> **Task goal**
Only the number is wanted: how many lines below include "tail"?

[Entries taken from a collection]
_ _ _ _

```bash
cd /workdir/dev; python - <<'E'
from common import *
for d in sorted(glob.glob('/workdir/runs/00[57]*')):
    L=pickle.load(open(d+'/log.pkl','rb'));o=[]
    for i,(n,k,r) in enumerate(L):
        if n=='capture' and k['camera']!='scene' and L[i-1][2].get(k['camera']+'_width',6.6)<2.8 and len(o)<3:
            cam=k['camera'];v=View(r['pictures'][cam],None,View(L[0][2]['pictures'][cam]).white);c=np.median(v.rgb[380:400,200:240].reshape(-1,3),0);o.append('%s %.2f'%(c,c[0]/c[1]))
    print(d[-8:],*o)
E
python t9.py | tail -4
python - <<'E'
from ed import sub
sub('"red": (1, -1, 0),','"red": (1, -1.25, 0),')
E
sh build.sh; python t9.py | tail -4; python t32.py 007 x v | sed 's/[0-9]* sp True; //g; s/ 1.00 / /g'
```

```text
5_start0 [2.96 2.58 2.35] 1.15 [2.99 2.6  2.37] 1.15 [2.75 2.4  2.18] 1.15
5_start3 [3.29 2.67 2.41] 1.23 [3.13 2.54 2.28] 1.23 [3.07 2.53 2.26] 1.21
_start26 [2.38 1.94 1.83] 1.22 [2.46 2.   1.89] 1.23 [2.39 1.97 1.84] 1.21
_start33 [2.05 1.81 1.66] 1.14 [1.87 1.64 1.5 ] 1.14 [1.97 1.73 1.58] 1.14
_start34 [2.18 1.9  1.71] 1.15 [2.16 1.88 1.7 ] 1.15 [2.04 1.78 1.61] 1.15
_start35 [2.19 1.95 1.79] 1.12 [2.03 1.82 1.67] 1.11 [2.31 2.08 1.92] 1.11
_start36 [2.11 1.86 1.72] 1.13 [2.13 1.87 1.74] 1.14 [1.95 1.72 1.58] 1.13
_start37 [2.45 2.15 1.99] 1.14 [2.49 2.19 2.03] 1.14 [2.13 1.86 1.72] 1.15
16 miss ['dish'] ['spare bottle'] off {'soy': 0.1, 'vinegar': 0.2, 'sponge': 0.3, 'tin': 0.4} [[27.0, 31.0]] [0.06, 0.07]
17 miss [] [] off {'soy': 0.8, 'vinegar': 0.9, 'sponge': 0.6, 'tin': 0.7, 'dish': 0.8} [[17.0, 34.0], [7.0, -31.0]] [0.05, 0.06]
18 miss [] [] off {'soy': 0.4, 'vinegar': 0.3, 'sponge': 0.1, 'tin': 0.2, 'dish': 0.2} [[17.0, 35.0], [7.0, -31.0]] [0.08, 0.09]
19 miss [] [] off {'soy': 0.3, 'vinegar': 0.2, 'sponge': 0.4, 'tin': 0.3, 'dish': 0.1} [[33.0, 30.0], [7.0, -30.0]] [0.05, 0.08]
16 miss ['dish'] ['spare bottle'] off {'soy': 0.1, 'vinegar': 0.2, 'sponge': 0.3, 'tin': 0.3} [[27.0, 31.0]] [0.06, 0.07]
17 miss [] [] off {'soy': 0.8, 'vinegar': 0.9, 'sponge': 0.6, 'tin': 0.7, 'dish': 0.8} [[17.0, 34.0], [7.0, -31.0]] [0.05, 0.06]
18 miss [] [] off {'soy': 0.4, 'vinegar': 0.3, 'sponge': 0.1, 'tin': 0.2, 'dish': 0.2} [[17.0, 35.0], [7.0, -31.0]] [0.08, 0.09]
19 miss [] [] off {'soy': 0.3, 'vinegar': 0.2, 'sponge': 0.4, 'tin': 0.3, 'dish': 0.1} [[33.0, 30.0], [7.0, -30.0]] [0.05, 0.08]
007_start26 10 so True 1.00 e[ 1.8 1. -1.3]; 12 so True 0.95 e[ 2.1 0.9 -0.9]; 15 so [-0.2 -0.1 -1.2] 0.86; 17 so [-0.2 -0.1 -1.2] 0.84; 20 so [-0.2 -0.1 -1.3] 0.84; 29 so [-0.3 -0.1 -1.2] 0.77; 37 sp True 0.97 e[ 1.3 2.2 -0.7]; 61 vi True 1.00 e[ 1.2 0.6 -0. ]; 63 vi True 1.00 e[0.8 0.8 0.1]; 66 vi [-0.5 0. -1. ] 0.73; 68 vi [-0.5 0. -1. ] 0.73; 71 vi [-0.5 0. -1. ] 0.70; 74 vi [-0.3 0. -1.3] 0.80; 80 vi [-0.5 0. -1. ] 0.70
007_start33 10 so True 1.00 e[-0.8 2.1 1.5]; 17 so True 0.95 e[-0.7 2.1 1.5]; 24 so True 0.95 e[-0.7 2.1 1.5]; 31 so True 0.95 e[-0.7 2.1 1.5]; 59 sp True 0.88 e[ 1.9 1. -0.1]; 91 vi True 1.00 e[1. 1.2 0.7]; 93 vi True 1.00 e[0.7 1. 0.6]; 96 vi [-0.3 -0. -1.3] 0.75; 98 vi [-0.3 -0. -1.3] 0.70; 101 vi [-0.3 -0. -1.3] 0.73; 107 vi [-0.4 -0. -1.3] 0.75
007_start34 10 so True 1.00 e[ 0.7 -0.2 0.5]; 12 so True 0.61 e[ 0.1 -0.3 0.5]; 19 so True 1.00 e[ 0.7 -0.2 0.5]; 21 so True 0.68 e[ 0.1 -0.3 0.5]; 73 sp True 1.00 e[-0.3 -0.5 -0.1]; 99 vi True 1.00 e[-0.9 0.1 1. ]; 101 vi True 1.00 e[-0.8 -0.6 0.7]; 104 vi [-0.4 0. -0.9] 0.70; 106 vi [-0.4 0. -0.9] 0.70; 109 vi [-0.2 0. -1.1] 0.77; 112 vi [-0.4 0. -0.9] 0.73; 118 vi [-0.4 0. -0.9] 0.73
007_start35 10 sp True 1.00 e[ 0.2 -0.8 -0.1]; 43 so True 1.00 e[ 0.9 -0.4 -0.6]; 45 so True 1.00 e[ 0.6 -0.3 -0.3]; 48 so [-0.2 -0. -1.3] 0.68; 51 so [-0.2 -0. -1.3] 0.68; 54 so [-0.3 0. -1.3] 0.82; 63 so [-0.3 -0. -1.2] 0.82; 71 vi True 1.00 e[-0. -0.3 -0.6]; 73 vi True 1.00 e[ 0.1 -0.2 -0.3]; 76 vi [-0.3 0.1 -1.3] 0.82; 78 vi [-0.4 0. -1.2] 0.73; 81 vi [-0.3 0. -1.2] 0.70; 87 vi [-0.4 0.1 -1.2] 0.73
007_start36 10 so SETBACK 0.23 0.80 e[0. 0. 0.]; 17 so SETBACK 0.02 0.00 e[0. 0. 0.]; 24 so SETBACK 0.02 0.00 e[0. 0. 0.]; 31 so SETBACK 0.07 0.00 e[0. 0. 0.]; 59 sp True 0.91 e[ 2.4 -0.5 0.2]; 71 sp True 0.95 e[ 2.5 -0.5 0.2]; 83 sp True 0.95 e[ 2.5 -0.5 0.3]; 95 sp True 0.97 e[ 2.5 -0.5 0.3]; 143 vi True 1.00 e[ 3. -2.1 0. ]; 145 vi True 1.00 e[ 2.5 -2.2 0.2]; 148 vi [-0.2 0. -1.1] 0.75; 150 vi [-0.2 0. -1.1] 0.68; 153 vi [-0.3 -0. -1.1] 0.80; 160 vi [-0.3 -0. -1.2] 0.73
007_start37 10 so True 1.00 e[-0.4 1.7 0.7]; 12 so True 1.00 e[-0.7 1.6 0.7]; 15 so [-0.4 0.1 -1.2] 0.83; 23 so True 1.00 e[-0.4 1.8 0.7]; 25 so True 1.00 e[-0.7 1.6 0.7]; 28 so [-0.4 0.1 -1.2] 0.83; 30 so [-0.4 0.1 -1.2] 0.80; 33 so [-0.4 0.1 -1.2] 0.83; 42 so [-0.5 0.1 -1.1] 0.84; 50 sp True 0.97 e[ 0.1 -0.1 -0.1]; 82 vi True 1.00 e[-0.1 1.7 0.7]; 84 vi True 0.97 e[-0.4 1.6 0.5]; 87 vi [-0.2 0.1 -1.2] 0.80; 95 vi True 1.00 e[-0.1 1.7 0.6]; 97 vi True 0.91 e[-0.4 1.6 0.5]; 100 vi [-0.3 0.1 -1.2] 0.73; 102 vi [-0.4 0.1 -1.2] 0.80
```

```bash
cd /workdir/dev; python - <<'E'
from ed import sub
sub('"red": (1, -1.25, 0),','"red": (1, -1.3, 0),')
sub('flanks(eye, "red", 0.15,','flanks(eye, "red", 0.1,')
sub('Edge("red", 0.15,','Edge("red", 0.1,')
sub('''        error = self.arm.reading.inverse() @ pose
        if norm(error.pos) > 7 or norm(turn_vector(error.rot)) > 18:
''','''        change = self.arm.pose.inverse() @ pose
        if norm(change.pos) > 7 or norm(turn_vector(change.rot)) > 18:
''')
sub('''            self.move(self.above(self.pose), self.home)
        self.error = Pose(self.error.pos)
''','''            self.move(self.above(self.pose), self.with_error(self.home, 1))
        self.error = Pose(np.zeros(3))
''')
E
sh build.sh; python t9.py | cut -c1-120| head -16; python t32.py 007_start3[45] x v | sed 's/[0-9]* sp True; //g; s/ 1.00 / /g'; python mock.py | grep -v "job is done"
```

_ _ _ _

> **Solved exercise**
2